To really see which of these products has the merits to deserve an award, we bought all of the best products on the market and tested them head-to-head to find the best. We have spent over two years testing these products, comparing everything from their cleaning performance to the various smart features and functions on each robot. We grouped these tests into six weighted rating metrics, with the results of the 980 explained below.
Our most important metric at 30% of the overall score for each robot, this metric evaluated how well each robot autonomously moved throughout your home. The bulk of the score for this metric is based on how well each product navigated a room furnished with our fake testing furniture, with the remainder being based on how well each robot handled docking, high-contrast floors, and low furniture. The Roomba 980 did very well, receiving a 7 out of 10 for its performance.
This robot did quite well in our furnished room test, never once becoming stuck. However, it did inexplicably do a terrible job in one of our trials, seemingly abandoning a systematic cleaning method and taking an inexplicably long time to complete its cleaning cycle, but it did a stellar job in every other trial we conducted. It handled all of the confined areas with ease, though it is a little rougher on the furniture than the Xiaomi Roborock, tending to bump into the chair legs and bouncing off, rather than detecting them and artfully steering around them.
This robot does a great job of docking, heading straight for the dock when it is in the same room as its home base. Even better, it did the exact same thing when it was in a different room as well.
However, this robot's edge detection sensors are easily stymied by high contrast flooring, thinking it was a drop-off.

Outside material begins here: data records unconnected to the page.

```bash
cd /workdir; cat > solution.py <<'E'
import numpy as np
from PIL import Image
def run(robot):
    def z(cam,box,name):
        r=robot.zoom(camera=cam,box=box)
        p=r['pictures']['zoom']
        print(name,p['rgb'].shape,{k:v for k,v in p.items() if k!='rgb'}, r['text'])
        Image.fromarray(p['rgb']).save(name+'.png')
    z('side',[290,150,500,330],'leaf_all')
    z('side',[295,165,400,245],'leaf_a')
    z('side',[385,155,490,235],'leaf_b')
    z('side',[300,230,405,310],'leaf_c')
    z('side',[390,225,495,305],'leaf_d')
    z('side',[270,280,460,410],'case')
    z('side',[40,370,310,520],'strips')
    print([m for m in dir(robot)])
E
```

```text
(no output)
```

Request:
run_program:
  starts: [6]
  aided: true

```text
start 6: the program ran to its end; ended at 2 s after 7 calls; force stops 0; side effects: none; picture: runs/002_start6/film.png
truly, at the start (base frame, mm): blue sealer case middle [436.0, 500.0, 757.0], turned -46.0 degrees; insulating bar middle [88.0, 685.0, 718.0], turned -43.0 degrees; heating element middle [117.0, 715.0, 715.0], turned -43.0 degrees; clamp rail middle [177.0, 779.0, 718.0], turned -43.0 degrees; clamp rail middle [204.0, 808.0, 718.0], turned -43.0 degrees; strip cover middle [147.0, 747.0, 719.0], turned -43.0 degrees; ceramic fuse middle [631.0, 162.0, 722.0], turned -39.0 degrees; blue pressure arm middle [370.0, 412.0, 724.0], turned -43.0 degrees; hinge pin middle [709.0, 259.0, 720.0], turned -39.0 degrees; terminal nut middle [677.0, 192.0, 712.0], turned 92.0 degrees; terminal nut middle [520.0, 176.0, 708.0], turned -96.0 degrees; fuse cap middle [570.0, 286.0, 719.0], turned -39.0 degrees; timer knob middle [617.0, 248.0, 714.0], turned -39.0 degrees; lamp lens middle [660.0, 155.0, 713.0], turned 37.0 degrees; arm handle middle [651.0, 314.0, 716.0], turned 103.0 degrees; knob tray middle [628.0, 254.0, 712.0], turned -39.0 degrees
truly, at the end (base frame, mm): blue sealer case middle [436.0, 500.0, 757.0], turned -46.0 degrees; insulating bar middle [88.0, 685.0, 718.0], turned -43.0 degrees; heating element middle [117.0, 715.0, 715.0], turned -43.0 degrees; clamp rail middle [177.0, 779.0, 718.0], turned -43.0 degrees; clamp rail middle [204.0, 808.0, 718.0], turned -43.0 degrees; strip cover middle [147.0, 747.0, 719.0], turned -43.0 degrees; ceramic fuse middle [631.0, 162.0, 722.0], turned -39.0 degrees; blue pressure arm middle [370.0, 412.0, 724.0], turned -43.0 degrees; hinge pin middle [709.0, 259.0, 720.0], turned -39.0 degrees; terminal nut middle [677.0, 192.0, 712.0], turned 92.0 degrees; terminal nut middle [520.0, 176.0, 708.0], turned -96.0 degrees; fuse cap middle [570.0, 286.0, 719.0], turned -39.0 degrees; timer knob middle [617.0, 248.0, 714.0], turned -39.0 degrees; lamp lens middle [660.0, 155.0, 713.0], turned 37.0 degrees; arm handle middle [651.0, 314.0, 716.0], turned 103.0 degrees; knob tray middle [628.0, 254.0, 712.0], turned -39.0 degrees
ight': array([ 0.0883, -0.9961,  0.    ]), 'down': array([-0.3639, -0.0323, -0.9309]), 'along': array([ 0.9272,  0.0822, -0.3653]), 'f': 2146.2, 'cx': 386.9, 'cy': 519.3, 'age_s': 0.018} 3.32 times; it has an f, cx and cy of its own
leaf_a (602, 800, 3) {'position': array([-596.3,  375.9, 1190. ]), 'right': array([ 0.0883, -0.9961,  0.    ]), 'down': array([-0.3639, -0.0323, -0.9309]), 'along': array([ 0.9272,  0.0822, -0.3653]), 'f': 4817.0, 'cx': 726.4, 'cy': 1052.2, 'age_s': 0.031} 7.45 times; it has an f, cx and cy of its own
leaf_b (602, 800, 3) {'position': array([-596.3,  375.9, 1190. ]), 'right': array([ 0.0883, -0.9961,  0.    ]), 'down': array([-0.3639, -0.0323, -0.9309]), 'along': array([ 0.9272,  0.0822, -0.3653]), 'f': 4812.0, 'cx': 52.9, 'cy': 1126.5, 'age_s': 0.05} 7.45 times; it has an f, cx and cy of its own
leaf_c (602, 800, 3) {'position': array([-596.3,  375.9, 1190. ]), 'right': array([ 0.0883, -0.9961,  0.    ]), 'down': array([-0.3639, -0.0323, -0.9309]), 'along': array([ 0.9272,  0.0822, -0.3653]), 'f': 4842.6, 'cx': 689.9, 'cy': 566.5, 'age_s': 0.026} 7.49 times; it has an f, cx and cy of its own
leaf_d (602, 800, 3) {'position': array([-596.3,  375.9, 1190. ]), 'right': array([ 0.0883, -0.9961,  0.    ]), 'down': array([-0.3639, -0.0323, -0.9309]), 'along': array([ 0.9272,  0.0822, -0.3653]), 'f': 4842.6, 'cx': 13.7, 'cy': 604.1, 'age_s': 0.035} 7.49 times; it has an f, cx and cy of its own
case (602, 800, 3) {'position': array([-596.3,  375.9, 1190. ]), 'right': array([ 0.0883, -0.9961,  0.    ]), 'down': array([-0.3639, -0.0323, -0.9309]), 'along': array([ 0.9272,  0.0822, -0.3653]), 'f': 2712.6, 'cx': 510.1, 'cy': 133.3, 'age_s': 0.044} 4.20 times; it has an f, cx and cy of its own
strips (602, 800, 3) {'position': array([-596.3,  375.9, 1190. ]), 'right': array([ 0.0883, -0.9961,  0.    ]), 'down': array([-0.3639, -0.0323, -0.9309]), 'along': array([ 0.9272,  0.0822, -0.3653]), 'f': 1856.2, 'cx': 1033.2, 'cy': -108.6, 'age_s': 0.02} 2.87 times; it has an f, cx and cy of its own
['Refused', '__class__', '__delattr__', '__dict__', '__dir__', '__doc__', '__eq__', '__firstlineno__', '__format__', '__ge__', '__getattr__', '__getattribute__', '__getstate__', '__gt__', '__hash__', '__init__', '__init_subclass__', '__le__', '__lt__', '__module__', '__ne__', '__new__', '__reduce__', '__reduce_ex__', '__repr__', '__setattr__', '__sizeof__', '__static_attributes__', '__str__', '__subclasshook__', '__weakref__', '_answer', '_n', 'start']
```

The 980 did rebound for a solid performance in our final test, easily driving under low furniture.
However, we did find the only noticeable concession to be slowing down considerably for the lowest of pieces.
Following our Navigation metric, our Home Coverage evaluated how much of your home the robot successfully cleaned, rather than if it successfully drove around without getting stuck. It is almost as important as the previous metric, constituting 20% of the overall score for each product. The 980 again delivered another great performance, earning another 7 out of 10.
To see how much of a room the 980 actually cleaned, we revisited our fake furnished room from the previous test, this time paying close attention to where the robot actually went, rather than if it got stuck, using a combination of debris scattered on the floor and time-lapse photography to score the progress of each product. The 980 seemed to clean the room in its entirety, never shying away from any of the more confined areas and only failing to clean areas where the robot wouldn't physically fit.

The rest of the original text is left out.